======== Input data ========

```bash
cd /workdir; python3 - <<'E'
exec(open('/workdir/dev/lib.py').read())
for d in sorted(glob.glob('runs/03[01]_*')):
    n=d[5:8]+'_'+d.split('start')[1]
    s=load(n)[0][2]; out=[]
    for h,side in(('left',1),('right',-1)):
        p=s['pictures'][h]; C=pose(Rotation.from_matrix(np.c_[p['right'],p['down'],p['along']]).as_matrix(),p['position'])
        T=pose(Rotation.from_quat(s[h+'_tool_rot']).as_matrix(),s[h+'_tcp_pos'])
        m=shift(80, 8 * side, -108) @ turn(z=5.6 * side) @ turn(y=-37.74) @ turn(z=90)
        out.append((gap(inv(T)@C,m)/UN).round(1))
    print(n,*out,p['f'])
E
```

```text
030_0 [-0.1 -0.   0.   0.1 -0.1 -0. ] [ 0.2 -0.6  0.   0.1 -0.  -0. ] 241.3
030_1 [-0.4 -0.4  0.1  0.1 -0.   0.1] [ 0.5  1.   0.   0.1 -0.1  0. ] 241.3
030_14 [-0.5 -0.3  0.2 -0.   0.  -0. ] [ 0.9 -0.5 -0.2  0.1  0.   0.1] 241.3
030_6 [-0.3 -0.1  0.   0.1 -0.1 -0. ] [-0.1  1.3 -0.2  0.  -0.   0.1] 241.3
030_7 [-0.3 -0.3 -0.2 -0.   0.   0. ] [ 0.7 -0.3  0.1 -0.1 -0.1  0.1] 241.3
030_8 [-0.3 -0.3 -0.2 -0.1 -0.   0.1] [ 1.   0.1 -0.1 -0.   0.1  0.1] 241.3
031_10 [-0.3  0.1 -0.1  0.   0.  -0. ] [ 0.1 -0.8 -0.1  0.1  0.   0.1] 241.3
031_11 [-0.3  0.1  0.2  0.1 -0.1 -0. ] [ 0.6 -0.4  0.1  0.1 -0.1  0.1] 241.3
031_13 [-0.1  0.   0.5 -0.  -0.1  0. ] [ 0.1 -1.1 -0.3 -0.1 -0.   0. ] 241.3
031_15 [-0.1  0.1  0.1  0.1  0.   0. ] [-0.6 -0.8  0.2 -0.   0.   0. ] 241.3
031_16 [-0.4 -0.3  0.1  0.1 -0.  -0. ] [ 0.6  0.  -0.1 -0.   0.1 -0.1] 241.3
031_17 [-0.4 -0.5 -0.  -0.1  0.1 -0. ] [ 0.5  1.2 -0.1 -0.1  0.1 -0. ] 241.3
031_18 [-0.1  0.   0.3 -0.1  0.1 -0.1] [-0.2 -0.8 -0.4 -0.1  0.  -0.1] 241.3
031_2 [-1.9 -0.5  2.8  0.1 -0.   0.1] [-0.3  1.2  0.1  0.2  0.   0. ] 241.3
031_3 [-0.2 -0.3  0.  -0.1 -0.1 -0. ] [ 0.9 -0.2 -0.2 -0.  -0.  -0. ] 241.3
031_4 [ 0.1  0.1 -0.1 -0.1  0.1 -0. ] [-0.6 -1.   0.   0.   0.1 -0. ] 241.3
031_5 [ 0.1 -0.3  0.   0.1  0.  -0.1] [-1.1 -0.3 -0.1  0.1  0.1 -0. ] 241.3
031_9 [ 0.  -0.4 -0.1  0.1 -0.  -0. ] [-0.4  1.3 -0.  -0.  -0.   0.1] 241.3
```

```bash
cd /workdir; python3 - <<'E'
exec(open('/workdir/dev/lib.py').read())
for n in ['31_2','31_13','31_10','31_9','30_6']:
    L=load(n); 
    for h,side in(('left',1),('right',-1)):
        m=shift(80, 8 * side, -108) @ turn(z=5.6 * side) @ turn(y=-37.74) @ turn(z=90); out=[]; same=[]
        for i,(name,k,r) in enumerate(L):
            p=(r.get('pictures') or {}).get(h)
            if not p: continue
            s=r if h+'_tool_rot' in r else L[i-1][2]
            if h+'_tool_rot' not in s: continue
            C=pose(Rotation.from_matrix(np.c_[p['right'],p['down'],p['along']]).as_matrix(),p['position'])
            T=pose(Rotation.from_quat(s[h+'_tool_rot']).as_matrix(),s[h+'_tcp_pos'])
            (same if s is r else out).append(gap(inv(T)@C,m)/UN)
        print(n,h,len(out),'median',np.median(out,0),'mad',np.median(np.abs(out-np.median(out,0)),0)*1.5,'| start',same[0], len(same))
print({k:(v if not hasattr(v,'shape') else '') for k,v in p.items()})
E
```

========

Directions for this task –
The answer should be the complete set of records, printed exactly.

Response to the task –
```bash
cd /workdir; python3 - <<'E'
exec(open('/workdir/dev/lib.py').read())
for d in sorted(glob.glob('runs/03[01]_*')):
    n=d[5:8]+'_'+d.split('start')[1]
    s=load(n)[0][2]; out=[]
    for h,side in(('left',1),('right',-1)):
        p=s['pictures'][h]; C=pose(Rotation.from_matrix(np.c_[p['right'],p['down'],p['along']]).as_matrix(),p['position'])
        T=pose(Rotation.from_quat(s[h+'_tool_rot']).as_matrix(),s[h+'_tcp_pos'])
        m=shift(80, 8 * side, -108) @ turn(z=5.6 * side) @ turn(y=-37.74) @ turn(z=90)
        out.append((gap(inv(T)@C,m)/UN).round(1))
    print(n,*out,p['f'])
E
```

```text
030_0 [-0.1 -0.   0.   0.1 -0.1 -0. ] [ 0.2 -0.6  0.   0.1 -0.  -0. ] 241.3
030_1 [-0.4 -0.4  0.1  0.1 -0.   0.1] [ 0.5  1.   0.   0.1 -0.1  0. ] 241.3
030_14 [-0.5 -0.3  0.2 -0.   0.  -0. ] [ 0.9 -0.5 -0.2  0.1  0.   0.1] 241.3
030_6 [-0.3 -0.1  0.   0.1 -0.1 -0. ] [-0.1  1.3 -0.2  0.  -0.   0.1] 241.3
030_7 [-0.3 -0.3 -0.2 -0.   0.   0. ] [ 0.7 -0.3  0.1 -0.1 -0.1  0.1] 241.3
030_8 [-0.3 -0.3 -0.2 -0.1 -0.   0.1] [ 1.   0.1 -0.1 -0.   0.1  0.1] 241.3
031_10 [-0.3  0.1 -0.1  0.   0.  -0. ] [ 0.1 -0.8 -0.1  0.1  0.   0.1] 241.3
031_11 [-0.3  0.1  0.2  0.1 -0.1 -0. ] [ 0.6 -0.4  0.1  0.1 -0.1  0.1] 241.3
031_13 [-0.1  0.   0.5 -0.  -0.1  0. ] [ 0.1 -1.1 -0.3 -0.1 -0.   0. ] 241.3
031_15 [-0.1  0.1  0.1  0.1  0.   0. ] [-0.6 -0.8  0.2 -0.   0.   0. ] 241.3
031_16 [-0.4 -0.3  0.1  0.1 -0.  -0. ] [ 0.6  0.  -0.1 -0.   0.1 -0.1] 241.3
031_17 [-0.4 -0.5 -0.  -0.1  0.1 -0. ] [ 0.5  1.2 -0.1 -0.1  0.1 -0. ] 241.3
031_18 [-0.1  0.   0.3 -0.1  0.1 -0.1] [-0.2 -0.8 -0.4 -0.1  0.  -0.1] 241.3
031_2 [-1.9 -0.5  2.8  0.1 -0.   0.1] [-0.3  1.2  0.1  0.2  0.   0. ] 241.3
031_3 [-0.2 -0.3  0.  -0.1 -0.1 -0. ] [ 0.9 -0.2 -0.2 -0.  -0.  -0. ] 241.3
031_4 [ 0.1  0.1 -0.1 -0.1  0.1 -0. ] [-0.6 -1.   0.   0.   0.1 -0. ] 241.3
031_5 [ 0.1 -0.3  0.   0.1  0.  -0.1] [-1.1 -0.3 -0.1  0.1  0.1 -0. ] 241.3
031_9 [ 0.  -0.4 -0.1  0.1 -0.  -0. ] [-0.4  1.3 -0.  -0.  -0.   0.1] 241.3
```

```bash
cd /workdir; python3 - <<'E'
exec(open('/workdir/dev/lib.py').read())
for n in ['31_2','31_13','31_10','31_9','30_6']:
    L=load(n); 
    for h,side in(('left',1),('right',-1)):
        m=shift(80, 8 * side, -108) @ turn(z=5.6 * side) @ turn(y=-37.74) @ turn(z=90); out=[]; same=[]
        for i,(name,k,r) in enumerate(L):
            p=(r.get('pictures') or {}).get(h)
            if not p: continue
            s=r if h+'_tool_rot' in r else L[i-1][2]
            if h+'_tool_rot' not in s: continue
            C=pose(Rotation.from_matrix(np.c_[p['right'],p['down'],p['along']]).as_matrix(),p['position'])
            T=pose(Rotation.from_quat(s[h+'_tool_rot']).as_matrix(),s[h+'_tcp_pos'])
            (same if s is r else out).append(gap(inv(T)@C,m)/UN)
        print(n,h,len(out),'median',np.median(out,0),'mad',np.median(np.abs(out-np.median(out,0)),0)*1.5,'| start',same[0], len(same))
print({k:(v if not hasattr(v,'shape') else '') for k,v in p.items()})
E
```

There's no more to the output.